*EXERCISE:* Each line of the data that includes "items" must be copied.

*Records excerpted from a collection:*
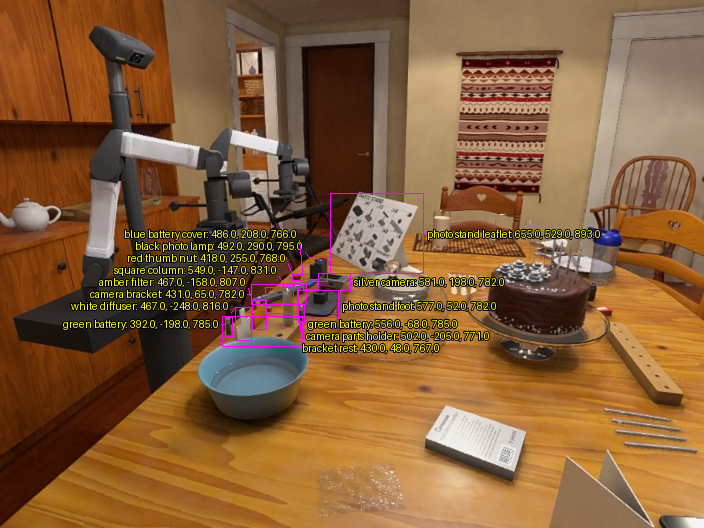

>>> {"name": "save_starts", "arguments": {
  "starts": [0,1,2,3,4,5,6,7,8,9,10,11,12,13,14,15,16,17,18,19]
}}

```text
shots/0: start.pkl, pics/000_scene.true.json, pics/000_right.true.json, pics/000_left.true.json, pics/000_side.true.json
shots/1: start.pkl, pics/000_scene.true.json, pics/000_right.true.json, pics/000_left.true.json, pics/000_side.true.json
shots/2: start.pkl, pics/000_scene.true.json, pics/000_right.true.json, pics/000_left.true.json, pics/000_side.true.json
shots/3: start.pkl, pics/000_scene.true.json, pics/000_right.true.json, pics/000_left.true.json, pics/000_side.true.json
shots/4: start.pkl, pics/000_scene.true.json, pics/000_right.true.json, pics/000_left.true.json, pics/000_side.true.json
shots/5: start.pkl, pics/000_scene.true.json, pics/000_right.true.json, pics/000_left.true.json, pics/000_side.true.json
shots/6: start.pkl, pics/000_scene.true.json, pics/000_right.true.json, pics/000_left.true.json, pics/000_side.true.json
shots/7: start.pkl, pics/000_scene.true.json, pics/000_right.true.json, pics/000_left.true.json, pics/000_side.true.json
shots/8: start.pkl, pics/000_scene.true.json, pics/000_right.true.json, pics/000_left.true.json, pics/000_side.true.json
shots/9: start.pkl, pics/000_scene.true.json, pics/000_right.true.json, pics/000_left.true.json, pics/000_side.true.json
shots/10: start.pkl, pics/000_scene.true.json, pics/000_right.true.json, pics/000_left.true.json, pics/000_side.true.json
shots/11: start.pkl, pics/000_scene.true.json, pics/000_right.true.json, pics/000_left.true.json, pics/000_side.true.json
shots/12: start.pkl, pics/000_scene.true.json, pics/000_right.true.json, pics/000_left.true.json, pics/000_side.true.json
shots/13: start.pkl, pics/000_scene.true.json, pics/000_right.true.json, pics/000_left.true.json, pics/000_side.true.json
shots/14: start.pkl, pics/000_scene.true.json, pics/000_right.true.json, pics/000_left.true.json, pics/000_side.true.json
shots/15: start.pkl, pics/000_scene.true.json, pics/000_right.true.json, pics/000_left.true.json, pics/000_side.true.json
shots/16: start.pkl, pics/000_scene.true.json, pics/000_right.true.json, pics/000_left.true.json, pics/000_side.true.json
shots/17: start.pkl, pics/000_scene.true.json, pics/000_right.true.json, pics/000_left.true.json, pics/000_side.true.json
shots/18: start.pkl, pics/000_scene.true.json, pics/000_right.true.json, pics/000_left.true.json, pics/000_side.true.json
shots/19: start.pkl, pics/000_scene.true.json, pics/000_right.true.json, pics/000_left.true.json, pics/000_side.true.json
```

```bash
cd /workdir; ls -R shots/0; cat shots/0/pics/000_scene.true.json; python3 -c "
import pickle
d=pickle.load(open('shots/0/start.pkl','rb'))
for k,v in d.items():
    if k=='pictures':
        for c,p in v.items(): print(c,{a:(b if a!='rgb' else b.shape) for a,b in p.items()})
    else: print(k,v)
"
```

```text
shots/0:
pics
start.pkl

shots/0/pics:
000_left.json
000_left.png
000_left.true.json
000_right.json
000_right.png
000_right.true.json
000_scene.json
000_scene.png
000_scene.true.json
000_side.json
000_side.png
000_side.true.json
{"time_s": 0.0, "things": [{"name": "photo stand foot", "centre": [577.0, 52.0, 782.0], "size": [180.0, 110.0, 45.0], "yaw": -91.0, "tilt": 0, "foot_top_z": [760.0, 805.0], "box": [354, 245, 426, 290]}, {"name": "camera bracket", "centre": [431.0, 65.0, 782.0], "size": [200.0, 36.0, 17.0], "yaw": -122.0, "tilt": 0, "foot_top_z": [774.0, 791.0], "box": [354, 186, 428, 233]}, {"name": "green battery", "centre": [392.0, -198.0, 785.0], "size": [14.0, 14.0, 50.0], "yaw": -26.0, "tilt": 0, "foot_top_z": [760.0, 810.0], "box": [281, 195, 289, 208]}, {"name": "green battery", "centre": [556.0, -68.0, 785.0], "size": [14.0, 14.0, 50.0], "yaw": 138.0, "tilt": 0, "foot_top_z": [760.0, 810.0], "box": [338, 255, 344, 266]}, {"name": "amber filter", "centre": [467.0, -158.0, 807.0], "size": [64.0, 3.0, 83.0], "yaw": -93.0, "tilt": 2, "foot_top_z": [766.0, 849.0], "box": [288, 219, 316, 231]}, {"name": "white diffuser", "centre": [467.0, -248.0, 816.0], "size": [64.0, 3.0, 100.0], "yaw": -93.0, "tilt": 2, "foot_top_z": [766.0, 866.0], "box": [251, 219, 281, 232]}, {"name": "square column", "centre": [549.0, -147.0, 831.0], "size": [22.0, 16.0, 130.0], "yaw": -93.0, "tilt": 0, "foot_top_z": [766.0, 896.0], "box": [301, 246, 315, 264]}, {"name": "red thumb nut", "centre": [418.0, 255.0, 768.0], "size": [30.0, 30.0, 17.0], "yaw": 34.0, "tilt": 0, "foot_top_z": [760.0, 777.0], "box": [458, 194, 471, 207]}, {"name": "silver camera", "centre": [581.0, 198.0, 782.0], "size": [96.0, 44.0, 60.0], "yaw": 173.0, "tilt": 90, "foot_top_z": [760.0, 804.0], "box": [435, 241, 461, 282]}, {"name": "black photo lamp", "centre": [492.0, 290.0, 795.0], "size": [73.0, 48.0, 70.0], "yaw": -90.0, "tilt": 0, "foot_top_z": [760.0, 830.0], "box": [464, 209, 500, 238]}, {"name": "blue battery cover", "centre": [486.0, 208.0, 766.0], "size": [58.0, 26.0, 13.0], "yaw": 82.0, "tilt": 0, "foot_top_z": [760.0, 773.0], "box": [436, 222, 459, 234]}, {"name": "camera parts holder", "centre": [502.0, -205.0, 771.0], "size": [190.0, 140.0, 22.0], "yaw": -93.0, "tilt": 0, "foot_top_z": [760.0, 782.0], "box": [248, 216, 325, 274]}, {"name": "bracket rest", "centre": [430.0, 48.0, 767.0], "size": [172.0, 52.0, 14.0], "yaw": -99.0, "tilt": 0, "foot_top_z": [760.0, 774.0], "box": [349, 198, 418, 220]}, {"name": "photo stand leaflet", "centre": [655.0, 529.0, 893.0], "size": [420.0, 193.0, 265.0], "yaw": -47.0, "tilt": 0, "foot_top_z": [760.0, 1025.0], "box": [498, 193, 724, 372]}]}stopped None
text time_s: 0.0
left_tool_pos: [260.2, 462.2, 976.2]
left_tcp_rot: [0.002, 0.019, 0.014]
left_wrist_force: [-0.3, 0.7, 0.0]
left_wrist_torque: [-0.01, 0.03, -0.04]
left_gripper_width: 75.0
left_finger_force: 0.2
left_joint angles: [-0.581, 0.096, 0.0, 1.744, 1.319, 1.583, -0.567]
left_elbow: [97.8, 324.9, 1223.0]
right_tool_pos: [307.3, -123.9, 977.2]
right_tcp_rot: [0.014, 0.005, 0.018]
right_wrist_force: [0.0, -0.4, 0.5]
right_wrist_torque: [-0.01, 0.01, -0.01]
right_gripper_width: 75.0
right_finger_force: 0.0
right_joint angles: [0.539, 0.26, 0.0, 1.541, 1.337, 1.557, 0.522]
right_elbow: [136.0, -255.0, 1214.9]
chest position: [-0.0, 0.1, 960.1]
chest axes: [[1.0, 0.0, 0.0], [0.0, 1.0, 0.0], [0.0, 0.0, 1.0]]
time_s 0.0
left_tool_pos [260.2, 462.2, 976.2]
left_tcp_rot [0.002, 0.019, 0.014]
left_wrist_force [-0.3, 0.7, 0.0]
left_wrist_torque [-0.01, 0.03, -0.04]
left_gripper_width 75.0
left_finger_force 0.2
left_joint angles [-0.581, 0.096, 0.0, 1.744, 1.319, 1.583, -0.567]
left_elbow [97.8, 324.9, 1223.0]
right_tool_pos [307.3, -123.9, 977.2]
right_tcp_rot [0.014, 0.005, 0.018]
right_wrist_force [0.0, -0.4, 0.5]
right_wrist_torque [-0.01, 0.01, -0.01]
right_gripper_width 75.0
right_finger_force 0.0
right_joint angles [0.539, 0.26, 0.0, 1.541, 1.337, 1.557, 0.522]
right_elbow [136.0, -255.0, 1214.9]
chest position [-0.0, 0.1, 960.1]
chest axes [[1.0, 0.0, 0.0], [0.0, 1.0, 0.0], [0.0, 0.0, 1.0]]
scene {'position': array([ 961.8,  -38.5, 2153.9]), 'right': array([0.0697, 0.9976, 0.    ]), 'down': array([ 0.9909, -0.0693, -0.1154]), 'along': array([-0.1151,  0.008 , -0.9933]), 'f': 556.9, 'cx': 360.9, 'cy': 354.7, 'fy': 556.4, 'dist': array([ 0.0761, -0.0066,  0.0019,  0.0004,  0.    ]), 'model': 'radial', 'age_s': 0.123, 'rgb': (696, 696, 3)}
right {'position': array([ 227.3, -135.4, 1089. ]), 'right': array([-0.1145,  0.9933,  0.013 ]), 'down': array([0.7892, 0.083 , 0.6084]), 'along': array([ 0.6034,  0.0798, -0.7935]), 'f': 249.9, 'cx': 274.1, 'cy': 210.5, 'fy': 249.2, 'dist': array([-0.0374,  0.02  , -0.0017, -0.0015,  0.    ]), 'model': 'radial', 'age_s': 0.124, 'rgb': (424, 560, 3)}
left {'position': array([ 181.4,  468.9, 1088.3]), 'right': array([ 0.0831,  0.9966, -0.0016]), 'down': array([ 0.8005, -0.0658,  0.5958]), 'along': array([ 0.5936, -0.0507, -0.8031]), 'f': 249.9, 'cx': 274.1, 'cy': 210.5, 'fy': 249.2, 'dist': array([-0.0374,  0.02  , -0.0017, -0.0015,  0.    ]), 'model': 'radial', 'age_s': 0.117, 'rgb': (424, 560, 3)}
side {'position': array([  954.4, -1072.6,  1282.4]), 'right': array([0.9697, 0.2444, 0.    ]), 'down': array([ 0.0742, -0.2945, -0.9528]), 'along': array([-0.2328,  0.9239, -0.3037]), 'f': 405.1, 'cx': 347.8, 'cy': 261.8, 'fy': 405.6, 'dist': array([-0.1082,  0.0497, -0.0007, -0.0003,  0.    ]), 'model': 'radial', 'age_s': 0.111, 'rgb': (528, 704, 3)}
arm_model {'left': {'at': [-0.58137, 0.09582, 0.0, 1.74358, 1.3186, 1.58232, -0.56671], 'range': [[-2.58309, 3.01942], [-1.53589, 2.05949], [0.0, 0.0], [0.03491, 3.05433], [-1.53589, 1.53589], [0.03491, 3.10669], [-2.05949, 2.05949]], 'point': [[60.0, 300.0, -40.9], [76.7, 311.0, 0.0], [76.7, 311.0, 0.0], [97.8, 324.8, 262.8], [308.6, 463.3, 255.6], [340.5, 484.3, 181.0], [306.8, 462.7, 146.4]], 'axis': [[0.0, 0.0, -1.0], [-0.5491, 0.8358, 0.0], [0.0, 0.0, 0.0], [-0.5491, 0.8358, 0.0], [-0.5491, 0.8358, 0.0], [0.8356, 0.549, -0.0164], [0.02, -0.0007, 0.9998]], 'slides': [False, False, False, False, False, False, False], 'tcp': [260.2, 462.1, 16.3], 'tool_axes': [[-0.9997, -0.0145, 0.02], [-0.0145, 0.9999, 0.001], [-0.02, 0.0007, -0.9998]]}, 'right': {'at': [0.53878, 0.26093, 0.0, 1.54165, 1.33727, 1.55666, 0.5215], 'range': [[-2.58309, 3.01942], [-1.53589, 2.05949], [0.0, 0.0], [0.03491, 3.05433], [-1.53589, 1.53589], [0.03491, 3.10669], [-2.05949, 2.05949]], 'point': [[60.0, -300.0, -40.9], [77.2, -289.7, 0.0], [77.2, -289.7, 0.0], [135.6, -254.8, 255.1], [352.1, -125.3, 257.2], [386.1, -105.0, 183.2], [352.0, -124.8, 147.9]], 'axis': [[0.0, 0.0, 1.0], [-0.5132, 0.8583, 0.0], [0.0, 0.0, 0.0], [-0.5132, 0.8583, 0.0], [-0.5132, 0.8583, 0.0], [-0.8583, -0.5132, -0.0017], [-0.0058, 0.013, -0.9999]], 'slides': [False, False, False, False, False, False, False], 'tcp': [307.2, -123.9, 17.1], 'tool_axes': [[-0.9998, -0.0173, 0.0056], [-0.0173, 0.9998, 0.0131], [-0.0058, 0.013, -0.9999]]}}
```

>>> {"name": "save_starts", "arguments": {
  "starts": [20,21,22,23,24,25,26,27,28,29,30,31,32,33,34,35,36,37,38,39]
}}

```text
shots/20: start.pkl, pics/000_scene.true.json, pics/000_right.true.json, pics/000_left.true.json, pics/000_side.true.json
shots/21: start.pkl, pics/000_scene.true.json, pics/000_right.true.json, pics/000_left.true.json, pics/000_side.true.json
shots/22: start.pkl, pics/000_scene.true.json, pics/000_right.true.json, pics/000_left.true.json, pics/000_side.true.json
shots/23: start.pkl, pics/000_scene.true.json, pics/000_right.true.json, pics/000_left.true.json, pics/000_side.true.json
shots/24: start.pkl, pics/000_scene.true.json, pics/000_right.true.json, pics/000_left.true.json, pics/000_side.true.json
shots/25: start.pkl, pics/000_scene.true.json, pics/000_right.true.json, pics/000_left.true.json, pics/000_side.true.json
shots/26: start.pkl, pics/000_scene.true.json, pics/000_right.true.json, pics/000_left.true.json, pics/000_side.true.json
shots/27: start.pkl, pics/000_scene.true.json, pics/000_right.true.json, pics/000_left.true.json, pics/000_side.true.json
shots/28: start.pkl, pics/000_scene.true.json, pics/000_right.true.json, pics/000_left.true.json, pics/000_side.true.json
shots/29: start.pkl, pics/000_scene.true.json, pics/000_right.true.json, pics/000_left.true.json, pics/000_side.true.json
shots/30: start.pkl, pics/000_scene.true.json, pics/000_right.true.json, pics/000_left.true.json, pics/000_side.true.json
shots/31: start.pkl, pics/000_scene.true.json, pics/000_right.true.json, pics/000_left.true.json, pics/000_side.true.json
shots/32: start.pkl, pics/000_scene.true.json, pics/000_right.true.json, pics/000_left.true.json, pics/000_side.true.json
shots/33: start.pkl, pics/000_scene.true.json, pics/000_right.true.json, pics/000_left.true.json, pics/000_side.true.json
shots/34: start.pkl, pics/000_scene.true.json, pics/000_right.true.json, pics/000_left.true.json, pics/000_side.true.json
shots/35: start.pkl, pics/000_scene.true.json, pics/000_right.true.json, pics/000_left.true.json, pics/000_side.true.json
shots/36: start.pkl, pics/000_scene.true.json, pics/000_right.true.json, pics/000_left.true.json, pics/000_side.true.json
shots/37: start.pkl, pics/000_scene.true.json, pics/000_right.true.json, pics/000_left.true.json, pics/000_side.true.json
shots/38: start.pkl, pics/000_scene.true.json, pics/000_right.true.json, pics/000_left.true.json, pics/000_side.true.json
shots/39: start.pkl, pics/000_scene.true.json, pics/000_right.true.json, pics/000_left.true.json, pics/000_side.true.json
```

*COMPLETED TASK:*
for k,v in d.items():
        for c,p in v.items(): print(c,{a:(b if a!='rgb' else b.shape) for a,b in p.items()})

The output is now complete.